Untitled, from the series Waterlogged, by Stacy Platt

Untitled, from the series Waterlogged, by Stacy Platt

When my mother died last year, I immediately set about searching for things in my possession that she had written to me. Something about her handwriting was evocative in a way that little else was. Throughout her prolonged sickness, I found witnessing her handwriting deteriorate as her illness progressed touching and poignant in ways that were gut-wrenching, reminding me that even while she was still alive that everything shifts and will come to an end. One’s entire life and conception of self, how they understood time, and people, what they valued and what they reviled—all the things they both could and could not say, that they knew or never cared to know, that all ends when they do. What’s left behind is everyone else’s interpretation. Their conjecture of another’s lived life.
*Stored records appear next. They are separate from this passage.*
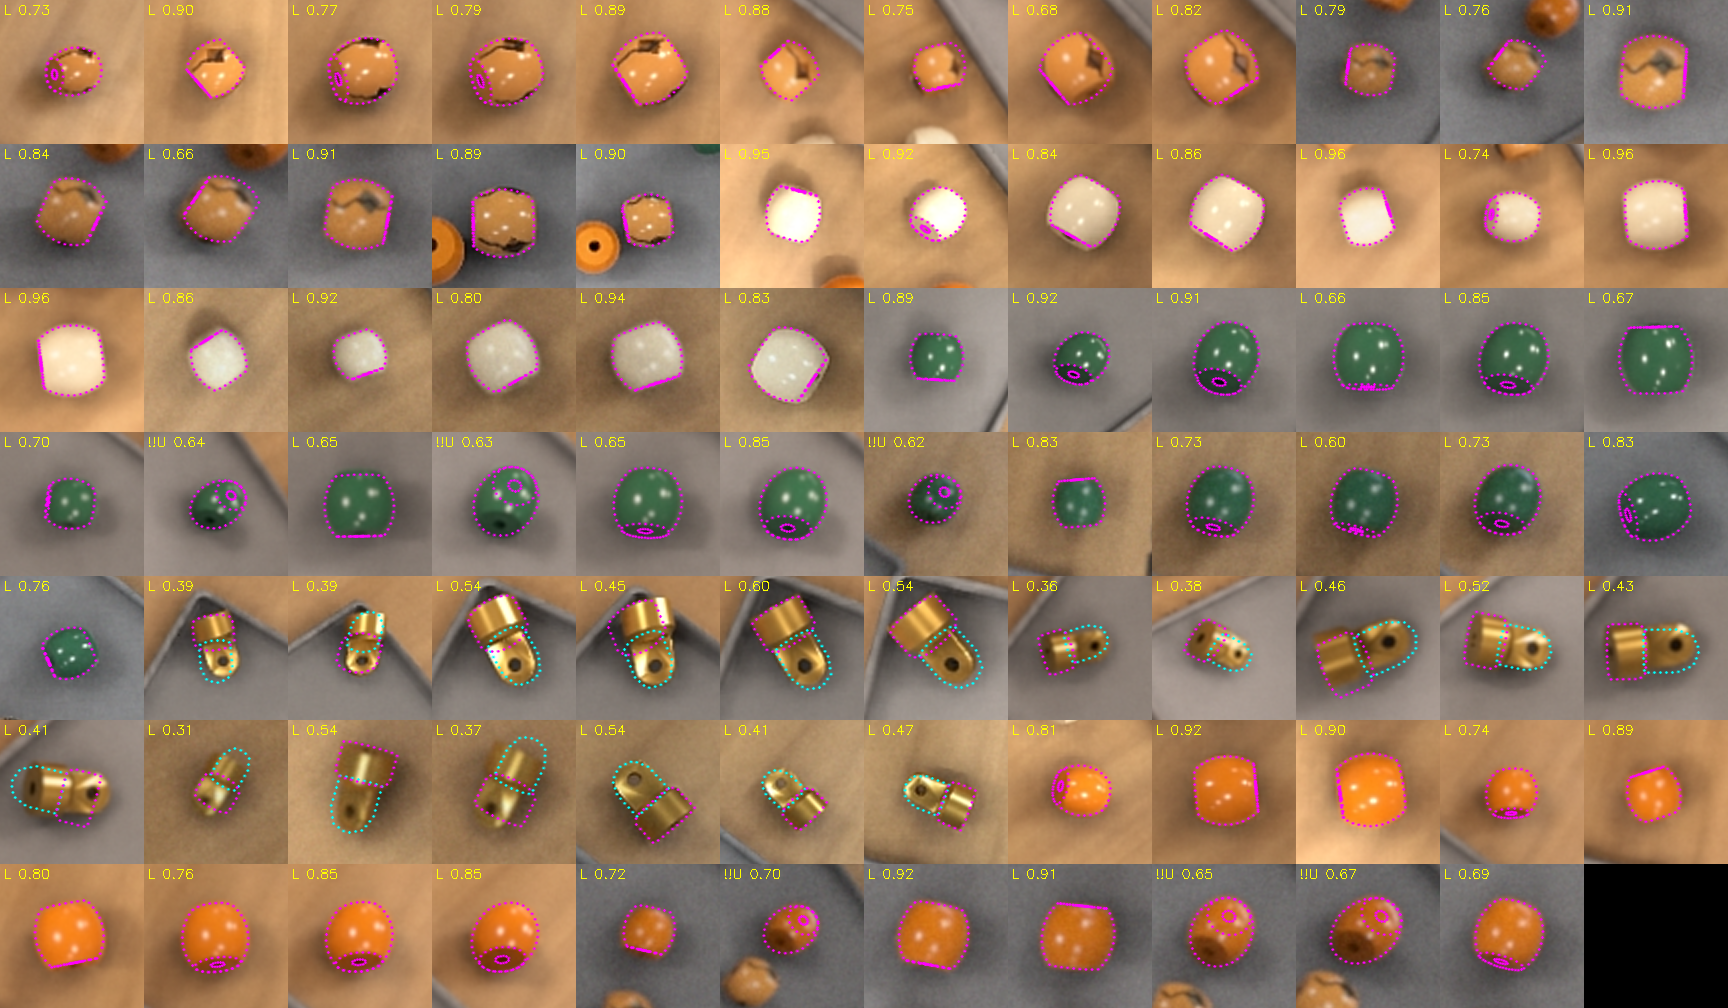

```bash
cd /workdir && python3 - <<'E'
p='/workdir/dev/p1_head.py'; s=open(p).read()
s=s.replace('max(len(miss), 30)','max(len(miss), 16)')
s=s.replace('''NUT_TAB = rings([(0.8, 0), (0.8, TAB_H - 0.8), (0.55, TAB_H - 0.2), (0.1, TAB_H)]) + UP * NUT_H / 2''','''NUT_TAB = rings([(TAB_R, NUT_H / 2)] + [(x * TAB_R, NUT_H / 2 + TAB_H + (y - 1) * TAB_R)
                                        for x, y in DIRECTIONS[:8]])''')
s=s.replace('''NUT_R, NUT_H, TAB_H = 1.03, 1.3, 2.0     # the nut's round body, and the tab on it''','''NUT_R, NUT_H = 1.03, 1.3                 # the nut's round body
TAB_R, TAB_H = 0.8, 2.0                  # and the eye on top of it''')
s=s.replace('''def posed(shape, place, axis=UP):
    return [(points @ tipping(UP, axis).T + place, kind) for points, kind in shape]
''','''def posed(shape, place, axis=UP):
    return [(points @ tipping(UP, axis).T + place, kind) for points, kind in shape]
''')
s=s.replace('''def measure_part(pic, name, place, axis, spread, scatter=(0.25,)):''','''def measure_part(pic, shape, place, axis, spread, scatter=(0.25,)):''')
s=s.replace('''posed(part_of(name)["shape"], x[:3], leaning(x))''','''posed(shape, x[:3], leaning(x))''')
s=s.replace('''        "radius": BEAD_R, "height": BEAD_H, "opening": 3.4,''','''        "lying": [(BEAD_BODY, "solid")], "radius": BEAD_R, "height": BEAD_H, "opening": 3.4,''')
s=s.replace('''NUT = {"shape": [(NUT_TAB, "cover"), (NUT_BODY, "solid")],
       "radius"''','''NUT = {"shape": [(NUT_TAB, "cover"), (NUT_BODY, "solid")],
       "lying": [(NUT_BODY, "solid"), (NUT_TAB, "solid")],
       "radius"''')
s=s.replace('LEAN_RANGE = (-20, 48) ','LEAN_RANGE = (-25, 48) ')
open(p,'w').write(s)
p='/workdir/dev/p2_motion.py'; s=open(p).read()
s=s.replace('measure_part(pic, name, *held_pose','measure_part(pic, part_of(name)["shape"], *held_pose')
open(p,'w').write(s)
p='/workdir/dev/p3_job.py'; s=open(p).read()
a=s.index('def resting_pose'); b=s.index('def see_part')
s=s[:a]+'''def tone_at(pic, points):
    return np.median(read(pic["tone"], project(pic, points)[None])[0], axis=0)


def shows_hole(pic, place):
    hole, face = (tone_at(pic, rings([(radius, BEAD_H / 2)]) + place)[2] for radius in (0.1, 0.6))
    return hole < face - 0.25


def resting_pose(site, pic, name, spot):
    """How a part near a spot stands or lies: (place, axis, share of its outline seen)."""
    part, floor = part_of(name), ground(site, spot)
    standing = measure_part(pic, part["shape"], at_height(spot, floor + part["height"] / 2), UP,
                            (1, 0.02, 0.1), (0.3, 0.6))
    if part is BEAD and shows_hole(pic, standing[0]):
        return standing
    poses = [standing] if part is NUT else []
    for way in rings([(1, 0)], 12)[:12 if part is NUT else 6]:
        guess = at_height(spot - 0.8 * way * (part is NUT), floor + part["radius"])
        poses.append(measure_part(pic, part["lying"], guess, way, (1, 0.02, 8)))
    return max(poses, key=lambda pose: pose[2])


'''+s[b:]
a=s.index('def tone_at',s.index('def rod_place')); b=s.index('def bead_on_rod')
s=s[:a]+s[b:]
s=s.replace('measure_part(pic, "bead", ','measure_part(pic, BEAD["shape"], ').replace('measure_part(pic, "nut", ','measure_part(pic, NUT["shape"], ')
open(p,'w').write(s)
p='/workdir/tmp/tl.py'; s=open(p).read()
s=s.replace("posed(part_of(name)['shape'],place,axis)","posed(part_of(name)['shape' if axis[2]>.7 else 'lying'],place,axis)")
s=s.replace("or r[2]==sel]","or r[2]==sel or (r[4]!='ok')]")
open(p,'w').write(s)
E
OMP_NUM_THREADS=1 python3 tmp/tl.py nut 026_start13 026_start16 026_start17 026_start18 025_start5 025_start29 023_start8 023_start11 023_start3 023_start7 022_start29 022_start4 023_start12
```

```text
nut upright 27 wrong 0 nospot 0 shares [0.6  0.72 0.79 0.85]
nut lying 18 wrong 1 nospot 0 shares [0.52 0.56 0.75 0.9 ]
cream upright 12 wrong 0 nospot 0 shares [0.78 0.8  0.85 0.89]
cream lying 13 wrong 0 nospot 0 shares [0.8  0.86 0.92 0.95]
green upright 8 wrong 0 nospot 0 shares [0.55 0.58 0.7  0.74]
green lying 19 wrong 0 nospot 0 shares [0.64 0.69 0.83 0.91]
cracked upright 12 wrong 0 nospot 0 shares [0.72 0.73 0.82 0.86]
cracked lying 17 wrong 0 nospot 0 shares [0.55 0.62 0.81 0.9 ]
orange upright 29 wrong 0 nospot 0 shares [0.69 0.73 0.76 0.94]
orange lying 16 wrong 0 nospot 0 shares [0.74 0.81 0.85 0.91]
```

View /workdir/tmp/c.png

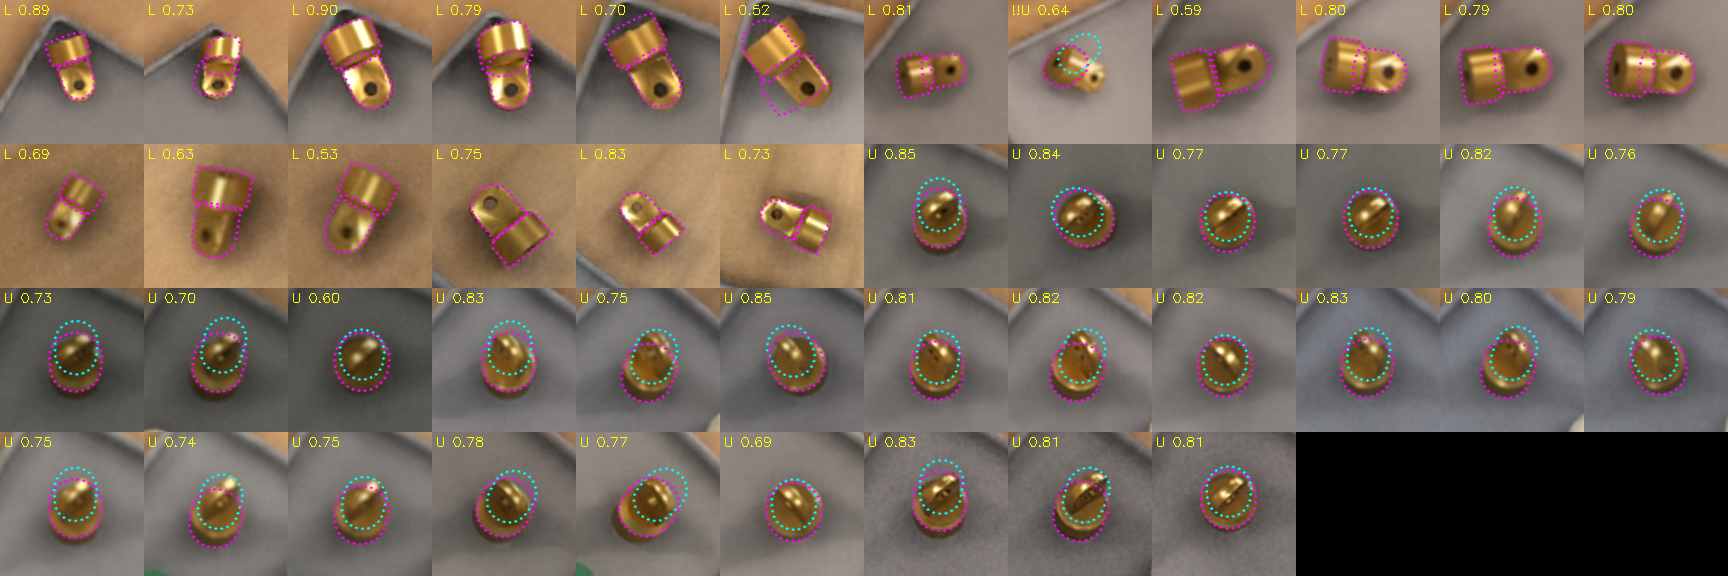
If I ever thought about what might happen to these journals, it was always something mundane: my daughter would get them at some point, or, in a pleasant anonymous fantasy: they would be found at an estate sale or thrift store, and sifted through and wondered about by strangers. Instead, the flood has answered this question with emphatic disregard for any desired outcomes. It has rendered the reliquary of my past an offering of object-ness from which to make something else. In making these images, I am offered the opportunity to refashion my past, look at it as a thing-in-itself as opposed to a thing (a life) that happened to me, make peace with it, and then be granted permission to tear all the pages out, and allow them to continue to deteriorate.